Jenny Wiley (born Jean "Jenny" Sellards in 1760 in Pennsylvania – 1831) was a legendary pioneer woman who was taken captive by Native Americans in 1789. Wiley endured the slaying of her brother and children and escaped after 11 months of captivity. Jenny Wiley State Resort Park in Prestonsburg, Kentucky is named in her honor.
Jenny Wiley was born to Hezekiah Sellards and Jean Brevard (Jean Brevard is in dispute as some believe that Hezekiah may have married a Cherokee). Her family moved to Walkers Creek, in what is now Bland County, Virginia. It was here in 1778 that Jenny met and married Thomas Wiley, an Irish immigrant.
Soon after, they built a log cabin and had their first four children.
On October 1, 1789, Thomas set out for a trading post with a horse heavy laden with ginseng to barter for domestic necessaries. That afternoon, Jenny's brother-in-law, John Borders, heard owl-call signals in the woods that made him suspect Native Americans were in the area and planning an attack. He warned his sister-in-law to pack up her children and leave the cabin, but Jenny wanted to finish some household chores before leaving.

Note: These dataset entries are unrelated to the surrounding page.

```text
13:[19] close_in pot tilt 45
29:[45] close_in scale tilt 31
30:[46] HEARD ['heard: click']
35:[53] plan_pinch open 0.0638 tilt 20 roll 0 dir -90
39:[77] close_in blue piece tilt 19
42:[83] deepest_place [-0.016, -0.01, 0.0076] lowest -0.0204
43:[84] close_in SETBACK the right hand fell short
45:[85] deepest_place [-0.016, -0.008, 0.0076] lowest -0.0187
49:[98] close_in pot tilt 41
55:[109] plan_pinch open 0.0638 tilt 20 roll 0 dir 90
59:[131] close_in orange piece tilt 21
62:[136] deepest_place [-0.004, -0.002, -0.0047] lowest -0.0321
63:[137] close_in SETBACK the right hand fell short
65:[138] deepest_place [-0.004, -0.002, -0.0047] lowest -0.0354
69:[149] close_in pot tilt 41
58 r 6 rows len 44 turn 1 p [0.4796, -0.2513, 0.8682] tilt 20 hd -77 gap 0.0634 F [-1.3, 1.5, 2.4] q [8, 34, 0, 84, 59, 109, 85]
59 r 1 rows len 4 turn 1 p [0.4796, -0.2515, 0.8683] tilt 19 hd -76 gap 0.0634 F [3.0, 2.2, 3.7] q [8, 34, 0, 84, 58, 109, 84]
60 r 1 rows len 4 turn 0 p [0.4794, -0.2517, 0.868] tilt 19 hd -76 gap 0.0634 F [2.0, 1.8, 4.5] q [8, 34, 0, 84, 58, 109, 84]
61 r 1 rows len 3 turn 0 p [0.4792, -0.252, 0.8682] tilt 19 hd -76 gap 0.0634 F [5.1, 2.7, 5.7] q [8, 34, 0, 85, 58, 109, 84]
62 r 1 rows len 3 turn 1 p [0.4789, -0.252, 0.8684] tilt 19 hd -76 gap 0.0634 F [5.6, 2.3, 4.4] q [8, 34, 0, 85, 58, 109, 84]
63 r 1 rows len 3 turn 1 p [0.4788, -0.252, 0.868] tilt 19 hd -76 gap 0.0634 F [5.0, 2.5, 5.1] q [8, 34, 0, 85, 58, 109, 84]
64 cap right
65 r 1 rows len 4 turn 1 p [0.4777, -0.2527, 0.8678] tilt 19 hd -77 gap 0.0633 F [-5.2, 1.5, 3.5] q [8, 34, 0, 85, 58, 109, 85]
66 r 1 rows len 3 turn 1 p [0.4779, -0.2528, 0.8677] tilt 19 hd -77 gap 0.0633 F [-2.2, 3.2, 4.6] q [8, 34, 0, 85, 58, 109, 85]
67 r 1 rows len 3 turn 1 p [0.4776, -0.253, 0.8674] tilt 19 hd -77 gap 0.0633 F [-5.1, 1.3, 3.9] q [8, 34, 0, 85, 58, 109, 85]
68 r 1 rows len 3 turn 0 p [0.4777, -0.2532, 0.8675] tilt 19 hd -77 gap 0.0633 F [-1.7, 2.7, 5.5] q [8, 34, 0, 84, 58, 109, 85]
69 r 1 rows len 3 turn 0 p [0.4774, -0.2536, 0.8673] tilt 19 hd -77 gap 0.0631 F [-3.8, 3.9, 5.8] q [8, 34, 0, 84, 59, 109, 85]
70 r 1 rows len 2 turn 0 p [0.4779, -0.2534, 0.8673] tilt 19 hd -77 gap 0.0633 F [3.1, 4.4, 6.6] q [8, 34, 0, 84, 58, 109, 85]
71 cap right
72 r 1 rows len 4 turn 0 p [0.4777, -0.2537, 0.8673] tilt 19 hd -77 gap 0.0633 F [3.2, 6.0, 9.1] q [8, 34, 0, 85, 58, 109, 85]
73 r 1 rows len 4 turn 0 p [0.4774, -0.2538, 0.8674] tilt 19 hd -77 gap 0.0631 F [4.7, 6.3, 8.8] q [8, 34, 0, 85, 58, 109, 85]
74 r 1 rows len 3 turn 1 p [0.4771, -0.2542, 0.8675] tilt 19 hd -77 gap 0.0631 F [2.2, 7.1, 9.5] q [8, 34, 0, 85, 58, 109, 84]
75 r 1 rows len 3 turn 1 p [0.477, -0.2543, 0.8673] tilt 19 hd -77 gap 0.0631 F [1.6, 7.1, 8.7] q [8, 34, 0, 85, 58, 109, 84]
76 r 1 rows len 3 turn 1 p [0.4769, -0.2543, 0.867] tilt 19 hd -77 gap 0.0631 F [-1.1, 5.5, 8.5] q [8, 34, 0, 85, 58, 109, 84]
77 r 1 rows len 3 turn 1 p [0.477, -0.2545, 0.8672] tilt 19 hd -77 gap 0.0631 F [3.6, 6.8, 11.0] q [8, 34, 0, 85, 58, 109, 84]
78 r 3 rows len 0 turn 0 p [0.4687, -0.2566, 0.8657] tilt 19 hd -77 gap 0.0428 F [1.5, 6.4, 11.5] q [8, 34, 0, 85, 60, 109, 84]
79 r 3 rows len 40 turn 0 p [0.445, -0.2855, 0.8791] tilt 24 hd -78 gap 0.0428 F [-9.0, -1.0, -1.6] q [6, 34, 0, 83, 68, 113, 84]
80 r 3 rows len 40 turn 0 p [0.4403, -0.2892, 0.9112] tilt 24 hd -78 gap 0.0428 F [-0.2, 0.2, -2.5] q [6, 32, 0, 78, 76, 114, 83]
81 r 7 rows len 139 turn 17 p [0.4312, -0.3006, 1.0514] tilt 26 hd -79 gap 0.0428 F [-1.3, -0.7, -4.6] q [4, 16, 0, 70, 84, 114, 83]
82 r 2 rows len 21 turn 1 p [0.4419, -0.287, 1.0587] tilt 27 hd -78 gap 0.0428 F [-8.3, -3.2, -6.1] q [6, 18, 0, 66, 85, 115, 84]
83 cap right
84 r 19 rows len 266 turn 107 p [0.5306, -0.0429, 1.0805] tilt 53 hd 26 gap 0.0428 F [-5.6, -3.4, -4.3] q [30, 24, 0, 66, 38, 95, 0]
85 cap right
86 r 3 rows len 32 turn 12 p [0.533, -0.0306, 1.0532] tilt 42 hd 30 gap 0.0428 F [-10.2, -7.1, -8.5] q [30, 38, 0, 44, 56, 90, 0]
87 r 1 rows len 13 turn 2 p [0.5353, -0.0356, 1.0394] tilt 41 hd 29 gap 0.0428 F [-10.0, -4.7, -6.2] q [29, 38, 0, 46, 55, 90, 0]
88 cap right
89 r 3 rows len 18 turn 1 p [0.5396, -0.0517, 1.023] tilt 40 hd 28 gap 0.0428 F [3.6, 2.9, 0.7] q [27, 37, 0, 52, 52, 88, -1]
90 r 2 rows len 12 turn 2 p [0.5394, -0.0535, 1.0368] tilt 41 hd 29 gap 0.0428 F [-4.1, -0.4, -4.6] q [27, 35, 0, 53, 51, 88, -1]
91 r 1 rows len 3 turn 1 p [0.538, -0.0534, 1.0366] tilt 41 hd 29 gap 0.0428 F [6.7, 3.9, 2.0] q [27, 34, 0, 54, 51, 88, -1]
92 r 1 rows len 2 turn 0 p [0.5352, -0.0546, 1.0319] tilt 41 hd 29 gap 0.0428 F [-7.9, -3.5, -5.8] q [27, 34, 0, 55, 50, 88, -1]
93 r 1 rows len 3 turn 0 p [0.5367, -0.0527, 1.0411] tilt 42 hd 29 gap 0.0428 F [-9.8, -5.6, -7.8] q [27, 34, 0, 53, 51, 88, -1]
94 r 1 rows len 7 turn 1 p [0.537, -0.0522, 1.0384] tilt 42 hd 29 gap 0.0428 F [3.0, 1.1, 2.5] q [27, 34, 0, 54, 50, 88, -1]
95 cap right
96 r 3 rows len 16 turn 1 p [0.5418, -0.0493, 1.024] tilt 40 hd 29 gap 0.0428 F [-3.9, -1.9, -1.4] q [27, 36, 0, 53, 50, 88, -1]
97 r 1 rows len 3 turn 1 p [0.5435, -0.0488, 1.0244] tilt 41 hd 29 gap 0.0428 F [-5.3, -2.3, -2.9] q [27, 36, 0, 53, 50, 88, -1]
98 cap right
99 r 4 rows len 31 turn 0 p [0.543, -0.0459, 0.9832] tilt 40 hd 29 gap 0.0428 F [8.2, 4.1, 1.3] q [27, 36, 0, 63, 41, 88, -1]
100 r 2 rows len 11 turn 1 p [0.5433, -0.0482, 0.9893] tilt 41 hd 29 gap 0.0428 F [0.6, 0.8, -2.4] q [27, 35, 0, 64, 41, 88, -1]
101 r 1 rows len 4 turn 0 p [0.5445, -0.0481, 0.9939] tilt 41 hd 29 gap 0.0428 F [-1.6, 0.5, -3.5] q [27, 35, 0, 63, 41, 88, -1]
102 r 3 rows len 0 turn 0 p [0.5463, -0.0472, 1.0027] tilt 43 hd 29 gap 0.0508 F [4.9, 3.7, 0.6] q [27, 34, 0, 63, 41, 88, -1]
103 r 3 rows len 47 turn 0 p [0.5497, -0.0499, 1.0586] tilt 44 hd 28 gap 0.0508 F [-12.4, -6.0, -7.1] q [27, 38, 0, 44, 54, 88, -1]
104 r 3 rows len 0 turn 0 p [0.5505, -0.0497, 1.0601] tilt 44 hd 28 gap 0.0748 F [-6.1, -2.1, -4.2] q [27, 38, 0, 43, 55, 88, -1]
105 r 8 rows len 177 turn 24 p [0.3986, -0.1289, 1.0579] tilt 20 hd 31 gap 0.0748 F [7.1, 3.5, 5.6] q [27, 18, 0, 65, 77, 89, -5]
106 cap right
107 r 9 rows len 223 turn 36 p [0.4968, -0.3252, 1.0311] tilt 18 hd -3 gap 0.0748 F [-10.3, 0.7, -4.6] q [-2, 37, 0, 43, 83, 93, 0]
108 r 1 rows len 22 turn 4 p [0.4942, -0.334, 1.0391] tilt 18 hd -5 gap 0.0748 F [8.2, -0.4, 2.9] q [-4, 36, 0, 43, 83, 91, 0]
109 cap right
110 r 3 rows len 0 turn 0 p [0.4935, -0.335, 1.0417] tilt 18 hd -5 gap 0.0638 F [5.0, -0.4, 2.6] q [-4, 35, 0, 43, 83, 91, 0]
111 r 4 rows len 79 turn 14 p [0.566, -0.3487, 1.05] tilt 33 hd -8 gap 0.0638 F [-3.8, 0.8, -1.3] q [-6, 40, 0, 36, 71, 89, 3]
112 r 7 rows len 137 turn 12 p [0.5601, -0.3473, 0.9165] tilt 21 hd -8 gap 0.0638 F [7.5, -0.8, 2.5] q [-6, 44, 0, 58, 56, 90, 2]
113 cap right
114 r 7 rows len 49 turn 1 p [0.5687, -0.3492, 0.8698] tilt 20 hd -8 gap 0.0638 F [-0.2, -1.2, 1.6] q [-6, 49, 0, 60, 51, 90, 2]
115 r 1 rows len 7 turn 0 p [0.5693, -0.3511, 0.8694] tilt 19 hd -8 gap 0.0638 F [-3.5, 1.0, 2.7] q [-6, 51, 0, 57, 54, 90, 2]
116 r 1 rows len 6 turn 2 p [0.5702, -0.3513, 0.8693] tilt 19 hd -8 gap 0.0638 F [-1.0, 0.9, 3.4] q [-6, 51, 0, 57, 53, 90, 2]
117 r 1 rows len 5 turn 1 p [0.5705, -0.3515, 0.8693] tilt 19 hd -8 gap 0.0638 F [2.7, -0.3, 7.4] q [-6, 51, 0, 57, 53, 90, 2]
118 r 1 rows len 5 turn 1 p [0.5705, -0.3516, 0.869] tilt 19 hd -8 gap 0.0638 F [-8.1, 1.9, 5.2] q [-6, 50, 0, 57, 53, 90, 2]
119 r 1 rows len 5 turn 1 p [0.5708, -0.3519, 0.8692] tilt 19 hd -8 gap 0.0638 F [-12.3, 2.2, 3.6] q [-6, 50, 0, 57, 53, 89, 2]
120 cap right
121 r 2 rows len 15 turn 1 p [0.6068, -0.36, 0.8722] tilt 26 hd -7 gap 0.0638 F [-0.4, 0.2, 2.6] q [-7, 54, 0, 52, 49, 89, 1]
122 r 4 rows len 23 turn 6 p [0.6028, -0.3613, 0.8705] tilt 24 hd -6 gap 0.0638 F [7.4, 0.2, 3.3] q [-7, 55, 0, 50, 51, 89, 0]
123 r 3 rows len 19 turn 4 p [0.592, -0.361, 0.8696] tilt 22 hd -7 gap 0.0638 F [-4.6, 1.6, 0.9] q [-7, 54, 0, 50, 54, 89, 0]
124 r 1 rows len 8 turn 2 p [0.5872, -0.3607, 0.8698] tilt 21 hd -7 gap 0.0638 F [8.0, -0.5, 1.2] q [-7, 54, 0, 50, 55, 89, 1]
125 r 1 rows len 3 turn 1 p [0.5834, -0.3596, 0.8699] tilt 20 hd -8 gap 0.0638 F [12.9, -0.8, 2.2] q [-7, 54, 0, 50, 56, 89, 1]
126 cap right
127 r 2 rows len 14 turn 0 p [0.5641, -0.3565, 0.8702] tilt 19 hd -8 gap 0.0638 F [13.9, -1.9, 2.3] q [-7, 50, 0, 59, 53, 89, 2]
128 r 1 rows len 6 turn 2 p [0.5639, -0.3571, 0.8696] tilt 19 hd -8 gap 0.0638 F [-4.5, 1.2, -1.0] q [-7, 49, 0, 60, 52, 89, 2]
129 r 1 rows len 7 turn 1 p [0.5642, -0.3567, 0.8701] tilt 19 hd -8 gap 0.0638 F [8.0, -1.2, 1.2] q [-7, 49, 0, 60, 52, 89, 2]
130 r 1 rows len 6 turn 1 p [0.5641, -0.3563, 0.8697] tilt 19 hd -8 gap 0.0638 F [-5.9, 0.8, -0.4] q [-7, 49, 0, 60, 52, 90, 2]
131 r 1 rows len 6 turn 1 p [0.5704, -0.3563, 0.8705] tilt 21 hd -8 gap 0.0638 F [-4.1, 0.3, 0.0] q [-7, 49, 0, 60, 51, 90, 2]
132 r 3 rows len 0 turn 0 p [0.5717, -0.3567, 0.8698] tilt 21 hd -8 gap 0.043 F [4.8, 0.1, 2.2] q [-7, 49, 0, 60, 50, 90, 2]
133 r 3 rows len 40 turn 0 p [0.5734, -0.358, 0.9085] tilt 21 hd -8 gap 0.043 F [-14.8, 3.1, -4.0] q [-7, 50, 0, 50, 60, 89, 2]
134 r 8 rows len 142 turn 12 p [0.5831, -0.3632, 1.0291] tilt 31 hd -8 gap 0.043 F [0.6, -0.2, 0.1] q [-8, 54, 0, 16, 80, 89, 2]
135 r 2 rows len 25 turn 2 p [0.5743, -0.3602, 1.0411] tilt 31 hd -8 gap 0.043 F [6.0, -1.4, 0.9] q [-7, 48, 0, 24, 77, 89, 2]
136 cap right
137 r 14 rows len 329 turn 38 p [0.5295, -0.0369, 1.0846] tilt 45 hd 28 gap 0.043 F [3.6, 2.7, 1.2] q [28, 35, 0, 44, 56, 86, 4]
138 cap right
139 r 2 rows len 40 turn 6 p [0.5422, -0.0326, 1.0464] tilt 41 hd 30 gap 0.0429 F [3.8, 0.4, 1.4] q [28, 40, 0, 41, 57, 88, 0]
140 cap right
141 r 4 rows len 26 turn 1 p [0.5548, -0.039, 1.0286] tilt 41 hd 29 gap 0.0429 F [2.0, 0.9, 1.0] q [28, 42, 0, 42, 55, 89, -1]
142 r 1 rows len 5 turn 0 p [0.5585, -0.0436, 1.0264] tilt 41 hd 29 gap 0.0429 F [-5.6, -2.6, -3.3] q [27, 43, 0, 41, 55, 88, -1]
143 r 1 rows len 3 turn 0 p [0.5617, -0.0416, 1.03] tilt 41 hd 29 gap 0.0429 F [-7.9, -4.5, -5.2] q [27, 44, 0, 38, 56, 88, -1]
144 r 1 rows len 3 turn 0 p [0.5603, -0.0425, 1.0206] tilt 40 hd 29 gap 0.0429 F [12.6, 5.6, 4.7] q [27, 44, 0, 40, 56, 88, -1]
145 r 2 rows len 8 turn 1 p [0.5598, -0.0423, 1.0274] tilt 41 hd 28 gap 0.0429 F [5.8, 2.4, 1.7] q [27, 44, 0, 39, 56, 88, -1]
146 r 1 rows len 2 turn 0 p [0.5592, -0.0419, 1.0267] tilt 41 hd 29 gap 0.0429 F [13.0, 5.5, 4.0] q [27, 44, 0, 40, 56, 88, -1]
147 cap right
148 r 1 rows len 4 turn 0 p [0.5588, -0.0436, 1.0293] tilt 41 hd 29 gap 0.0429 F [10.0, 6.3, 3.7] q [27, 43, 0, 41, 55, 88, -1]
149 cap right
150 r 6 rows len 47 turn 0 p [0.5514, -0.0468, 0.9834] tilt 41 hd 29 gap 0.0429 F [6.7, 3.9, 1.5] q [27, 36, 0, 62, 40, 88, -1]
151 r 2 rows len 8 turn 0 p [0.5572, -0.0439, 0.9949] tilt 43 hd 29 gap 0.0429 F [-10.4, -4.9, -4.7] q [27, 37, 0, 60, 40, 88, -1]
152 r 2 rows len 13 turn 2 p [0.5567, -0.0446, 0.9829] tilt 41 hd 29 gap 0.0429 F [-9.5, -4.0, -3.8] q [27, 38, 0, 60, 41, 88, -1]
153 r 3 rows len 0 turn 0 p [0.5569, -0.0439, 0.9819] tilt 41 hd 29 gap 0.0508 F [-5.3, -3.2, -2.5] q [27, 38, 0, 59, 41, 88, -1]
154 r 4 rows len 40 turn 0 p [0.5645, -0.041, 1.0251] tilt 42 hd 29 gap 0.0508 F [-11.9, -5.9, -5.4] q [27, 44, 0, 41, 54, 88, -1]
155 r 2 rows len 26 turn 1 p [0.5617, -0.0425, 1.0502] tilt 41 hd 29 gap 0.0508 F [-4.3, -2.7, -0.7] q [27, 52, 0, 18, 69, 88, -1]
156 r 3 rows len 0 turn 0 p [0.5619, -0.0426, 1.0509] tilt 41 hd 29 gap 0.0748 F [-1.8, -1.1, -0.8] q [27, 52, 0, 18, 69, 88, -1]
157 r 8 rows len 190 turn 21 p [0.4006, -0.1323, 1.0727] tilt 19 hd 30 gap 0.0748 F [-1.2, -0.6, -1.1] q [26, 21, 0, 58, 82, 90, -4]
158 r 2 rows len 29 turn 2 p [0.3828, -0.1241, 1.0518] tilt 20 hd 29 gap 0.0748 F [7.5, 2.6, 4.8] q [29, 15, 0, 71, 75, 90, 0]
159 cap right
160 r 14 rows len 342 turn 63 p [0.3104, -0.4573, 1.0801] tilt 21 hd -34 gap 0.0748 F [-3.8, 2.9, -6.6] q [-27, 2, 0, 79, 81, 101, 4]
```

A group of eleven Native Americans, composed of two Cherokees, three Shawnees, three Wyandots, and three Delawares stormed the cabin. Jenny and her brother heard the Native Americans coming and tried to barricade the door, and also attempted to fight them off. They killed her younger brother of about fifteen years of age and her children, with the exception of her youngest child of about fifteen months. Jenny, who was expecting her fifth child, and the surviving child were then taken captive. There was some dispute amongst her captors about whether or not to kill her and her baby as they were slowing the party down, but they kept her and her baby alive until the baby became ill. At that point the captors killed the child while Jenny slept. She gave birth shortly thereafter, but that child was also murdered from scalping. The test was to put the baby on a piece of wood and send it down the river; if it cried, they would scalp it. If it did not cry, it'd live.